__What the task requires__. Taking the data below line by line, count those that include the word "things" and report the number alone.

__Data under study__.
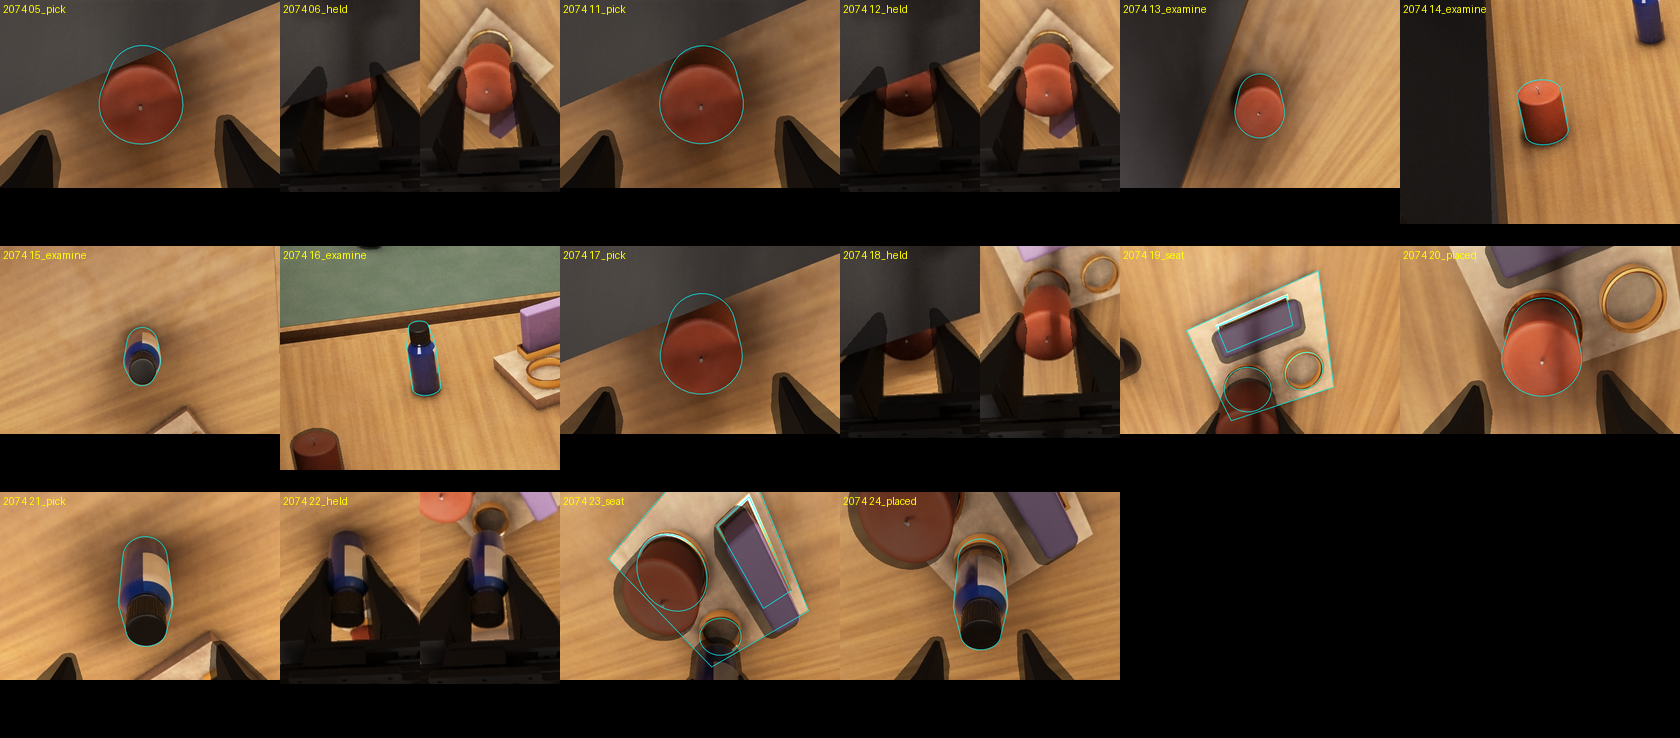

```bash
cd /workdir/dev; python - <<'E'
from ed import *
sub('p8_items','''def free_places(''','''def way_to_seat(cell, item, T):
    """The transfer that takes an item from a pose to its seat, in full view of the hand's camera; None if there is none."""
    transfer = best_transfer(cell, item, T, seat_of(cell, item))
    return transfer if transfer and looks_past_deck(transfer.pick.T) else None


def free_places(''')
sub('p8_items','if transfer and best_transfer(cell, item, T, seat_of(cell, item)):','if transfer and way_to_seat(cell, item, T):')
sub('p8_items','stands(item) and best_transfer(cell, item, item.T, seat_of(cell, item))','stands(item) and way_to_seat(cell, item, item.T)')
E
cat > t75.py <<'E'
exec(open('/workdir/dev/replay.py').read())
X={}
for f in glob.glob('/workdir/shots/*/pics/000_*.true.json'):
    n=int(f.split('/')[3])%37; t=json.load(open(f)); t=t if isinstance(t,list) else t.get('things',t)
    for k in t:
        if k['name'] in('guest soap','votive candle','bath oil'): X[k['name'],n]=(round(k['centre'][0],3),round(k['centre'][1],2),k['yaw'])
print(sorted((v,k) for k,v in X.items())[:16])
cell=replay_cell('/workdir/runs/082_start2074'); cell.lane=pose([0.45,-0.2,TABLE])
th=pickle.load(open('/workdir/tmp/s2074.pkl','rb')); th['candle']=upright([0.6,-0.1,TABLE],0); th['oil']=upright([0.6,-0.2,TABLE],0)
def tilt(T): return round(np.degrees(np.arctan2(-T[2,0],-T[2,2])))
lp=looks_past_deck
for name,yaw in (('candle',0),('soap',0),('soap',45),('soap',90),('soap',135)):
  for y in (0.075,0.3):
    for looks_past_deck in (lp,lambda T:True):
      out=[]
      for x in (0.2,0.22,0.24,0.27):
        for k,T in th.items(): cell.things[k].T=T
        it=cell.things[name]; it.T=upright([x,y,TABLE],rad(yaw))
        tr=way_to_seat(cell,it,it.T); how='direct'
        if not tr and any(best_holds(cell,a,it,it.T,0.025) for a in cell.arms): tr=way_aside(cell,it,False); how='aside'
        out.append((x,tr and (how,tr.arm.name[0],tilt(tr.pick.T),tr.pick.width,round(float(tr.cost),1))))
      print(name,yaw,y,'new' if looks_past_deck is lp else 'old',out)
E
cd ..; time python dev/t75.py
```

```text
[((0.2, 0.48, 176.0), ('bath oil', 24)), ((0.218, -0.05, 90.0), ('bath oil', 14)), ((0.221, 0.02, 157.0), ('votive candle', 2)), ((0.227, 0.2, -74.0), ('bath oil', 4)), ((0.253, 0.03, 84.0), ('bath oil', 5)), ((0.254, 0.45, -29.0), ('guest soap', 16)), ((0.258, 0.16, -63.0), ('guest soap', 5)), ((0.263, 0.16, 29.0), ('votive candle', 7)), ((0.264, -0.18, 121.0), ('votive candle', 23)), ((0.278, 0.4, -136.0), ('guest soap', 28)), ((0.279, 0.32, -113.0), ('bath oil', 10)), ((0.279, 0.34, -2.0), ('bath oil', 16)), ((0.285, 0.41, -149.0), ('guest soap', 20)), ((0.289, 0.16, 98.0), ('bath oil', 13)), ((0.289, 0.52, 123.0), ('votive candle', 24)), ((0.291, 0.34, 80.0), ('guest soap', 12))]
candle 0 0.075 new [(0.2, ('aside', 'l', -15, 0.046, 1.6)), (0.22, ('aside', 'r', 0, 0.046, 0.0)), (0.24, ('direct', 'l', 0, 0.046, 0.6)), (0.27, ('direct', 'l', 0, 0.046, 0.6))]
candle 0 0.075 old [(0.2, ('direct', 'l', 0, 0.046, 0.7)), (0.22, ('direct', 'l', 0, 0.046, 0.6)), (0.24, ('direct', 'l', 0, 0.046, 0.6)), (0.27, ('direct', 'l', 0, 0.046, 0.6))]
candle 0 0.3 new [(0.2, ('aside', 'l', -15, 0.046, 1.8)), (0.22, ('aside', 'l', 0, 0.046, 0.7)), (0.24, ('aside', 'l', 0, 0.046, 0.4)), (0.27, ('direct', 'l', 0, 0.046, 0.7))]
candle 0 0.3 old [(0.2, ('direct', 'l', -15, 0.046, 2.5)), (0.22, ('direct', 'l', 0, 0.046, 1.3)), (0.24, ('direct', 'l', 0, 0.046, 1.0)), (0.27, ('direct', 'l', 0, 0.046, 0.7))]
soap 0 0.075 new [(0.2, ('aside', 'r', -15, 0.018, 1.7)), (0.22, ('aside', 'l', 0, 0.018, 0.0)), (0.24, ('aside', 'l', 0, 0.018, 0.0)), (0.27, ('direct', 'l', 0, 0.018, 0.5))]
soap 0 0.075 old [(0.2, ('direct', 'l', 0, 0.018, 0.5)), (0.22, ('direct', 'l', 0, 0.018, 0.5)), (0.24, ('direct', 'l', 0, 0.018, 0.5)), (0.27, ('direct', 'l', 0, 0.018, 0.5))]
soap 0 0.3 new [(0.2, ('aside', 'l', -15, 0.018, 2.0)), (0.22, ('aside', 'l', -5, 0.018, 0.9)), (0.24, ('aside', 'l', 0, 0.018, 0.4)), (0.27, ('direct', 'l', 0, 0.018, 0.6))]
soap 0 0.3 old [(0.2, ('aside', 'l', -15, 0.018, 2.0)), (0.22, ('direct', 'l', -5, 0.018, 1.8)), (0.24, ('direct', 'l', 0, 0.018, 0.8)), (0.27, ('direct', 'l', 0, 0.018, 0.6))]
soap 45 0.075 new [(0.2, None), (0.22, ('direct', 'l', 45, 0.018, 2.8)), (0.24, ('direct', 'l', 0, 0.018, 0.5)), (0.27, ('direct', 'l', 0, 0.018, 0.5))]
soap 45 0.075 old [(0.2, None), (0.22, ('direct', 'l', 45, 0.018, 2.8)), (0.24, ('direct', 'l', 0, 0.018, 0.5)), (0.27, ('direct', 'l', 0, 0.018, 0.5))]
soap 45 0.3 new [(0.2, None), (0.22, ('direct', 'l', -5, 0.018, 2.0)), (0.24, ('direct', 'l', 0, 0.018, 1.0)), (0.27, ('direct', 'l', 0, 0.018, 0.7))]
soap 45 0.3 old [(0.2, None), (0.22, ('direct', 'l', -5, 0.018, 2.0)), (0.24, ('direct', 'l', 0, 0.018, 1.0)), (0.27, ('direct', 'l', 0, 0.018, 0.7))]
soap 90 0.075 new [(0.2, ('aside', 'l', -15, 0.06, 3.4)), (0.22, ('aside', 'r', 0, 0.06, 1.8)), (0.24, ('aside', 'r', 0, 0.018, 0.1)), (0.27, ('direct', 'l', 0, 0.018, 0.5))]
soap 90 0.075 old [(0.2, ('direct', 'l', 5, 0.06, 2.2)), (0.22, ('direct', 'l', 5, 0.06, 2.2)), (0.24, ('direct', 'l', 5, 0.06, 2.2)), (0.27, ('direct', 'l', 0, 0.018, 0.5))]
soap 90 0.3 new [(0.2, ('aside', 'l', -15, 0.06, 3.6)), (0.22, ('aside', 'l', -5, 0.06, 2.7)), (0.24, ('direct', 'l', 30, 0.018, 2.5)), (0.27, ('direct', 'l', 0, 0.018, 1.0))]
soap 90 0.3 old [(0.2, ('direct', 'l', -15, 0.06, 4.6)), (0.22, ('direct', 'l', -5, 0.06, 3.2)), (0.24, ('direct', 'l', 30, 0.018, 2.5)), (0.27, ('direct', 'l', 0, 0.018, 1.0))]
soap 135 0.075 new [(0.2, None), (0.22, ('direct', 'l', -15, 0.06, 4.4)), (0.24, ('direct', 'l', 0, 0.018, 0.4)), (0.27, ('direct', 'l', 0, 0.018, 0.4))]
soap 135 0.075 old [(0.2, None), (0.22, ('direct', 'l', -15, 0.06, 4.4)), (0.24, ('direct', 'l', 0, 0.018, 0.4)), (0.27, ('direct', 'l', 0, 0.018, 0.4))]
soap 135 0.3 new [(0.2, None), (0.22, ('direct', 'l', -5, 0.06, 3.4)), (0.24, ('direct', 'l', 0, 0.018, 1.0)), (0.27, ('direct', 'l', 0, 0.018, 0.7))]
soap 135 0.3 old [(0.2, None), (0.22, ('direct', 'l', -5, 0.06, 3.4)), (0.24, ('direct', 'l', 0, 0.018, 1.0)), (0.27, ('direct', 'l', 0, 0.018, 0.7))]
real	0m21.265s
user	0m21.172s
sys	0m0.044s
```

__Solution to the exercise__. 3